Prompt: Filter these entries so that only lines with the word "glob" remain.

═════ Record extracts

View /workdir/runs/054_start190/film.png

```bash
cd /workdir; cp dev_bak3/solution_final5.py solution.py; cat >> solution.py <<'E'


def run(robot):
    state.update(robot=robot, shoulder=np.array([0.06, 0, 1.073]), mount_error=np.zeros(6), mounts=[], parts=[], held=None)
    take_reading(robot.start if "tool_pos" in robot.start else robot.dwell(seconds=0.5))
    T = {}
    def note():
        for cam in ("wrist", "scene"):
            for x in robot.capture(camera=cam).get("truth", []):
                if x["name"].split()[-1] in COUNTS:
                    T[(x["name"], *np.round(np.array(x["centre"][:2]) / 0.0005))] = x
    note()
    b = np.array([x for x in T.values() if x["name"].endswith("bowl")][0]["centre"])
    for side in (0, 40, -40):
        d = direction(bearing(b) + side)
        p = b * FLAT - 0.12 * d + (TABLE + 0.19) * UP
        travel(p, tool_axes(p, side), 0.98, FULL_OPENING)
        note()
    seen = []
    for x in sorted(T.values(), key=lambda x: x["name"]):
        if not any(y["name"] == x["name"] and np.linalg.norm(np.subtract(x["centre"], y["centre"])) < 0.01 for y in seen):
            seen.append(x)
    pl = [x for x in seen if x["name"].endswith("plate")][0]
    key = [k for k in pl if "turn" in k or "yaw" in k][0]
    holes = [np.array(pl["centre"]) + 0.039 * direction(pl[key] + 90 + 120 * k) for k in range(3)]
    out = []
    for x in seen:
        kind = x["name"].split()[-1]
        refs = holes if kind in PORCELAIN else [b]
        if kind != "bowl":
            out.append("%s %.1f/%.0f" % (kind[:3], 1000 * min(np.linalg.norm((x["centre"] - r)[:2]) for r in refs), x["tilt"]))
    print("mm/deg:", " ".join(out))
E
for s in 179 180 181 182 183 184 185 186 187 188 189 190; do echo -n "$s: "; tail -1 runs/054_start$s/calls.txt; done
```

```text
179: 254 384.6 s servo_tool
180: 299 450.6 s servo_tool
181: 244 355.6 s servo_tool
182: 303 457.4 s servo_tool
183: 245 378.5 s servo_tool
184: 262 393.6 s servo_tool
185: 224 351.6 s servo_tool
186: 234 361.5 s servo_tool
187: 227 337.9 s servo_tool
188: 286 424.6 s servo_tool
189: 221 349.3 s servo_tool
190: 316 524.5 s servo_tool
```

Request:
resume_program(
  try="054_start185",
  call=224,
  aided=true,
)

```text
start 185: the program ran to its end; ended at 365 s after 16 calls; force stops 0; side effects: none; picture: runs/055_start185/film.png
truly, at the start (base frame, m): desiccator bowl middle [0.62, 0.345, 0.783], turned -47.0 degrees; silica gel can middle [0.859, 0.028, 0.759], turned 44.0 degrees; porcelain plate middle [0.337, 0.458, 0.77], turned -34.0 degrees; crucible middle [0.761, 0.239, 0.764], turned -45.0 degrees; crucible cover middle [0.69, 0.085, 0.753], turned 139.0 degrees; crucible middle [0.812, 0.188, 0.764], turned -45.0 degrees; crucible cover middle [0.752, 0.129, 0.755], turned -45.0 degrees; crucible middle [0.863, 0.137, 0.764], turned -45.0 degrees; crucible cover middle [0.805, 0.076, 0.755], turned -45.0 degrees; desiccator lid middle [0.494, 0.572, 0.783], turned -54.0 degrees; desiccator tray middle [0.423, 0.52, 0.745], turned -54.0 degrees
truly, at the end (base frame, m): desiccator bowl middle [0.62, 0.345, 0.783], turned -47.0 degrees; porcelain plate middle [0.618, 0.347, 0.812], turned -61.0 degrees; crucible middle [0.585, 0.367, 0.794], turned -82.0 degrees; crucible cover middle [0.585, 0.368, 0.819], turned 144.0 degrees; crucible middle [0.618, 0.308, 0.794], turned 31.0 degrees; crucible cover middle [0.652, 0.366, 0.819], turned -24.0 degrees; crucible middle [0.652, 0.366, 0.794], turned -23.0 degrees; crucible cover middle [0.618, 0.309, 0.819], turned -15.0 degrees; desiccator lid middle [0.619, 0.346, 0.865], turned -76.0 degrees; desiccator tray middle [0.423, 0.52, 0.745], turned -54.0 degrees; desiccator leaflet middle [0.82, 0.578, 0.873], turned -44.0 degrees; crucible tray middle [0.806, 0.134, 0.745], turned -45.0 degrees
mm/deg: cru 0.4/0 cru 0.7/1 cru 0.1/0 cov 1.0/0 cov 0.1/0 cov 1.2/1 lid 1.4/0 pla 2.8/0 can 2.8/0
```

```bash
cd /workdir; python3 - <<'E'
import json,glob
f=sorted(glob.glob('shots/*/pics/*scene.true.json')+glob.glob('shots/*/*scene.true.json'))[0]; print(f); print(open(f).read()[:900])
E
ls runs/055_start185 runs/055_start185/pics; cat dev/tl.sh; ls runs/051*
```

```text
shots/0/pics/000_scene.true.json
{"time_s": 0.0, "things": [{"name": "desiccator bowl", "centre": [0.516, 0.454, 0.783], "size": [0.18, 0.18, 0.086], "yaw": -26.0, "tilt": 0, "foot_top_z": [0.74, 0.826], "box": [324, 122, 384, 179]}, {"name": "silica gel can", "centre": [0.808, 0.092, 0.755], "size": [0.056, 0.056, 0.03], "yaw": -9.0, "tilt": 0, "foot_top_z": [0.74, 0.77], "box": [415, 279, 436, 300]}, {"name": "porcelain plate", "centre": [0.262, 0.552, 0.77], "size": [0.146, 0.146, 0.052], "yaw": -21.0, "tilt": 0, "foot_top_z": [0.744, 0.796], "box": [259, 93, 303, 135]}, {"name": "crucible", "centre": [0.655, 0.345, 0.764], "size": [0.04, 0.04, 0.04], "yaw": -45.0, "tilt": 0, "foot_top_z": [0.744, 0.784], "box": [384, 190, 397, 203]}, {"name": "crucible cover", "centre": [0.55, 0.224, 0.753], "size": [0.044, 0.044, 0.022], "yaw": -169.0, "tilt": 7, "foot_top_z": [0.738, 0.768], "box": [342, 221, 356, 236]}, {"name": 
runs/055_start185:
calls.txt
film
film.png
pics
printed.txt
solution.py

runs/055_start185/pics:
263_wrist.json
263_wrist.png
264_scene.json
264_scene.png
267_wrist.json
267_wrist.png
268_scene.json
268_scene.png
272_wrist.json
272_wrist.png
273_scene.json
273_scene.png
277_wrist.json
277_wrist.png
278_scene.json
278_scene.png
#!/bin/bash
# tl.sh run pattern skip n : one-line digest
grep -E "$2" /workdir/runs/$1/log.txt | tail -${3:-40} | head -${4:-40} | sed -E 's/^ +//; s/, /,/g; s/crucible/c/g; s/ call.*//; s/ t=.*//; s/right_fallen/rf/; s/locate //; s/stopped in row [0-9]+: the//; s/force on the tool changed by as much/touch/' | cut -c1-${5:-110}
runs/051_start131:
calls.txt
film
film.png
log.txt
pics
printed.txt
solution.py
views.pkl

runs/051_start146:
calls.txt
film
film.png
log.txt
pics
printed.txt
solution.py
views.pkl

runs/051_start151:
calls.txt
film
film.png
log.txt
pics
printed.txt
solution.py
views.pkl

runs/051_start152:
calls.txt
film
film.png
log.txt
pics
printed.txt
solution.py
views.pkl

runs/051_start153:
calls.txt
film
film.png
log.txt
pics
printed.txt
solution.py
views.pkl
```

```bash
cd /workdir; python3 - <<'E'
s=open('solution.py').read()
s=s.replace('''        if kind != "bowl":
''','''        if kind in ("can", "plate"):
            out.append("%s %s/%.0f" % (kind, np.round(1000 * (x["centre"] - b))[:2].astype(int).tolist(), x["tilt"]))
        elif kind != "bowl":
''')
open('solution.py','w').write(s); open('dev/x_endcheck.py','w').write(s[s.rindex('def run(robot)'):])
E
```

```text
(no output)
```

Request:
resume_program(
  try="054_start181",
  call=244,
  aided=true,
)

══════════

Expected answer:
import json,glob
f=sorted(glob.glob('shots/*/pics/*scene.true.json')+glob.glob('shots/*/*scene.true.json'))[0]; print(f); print(open(f).read()[:900])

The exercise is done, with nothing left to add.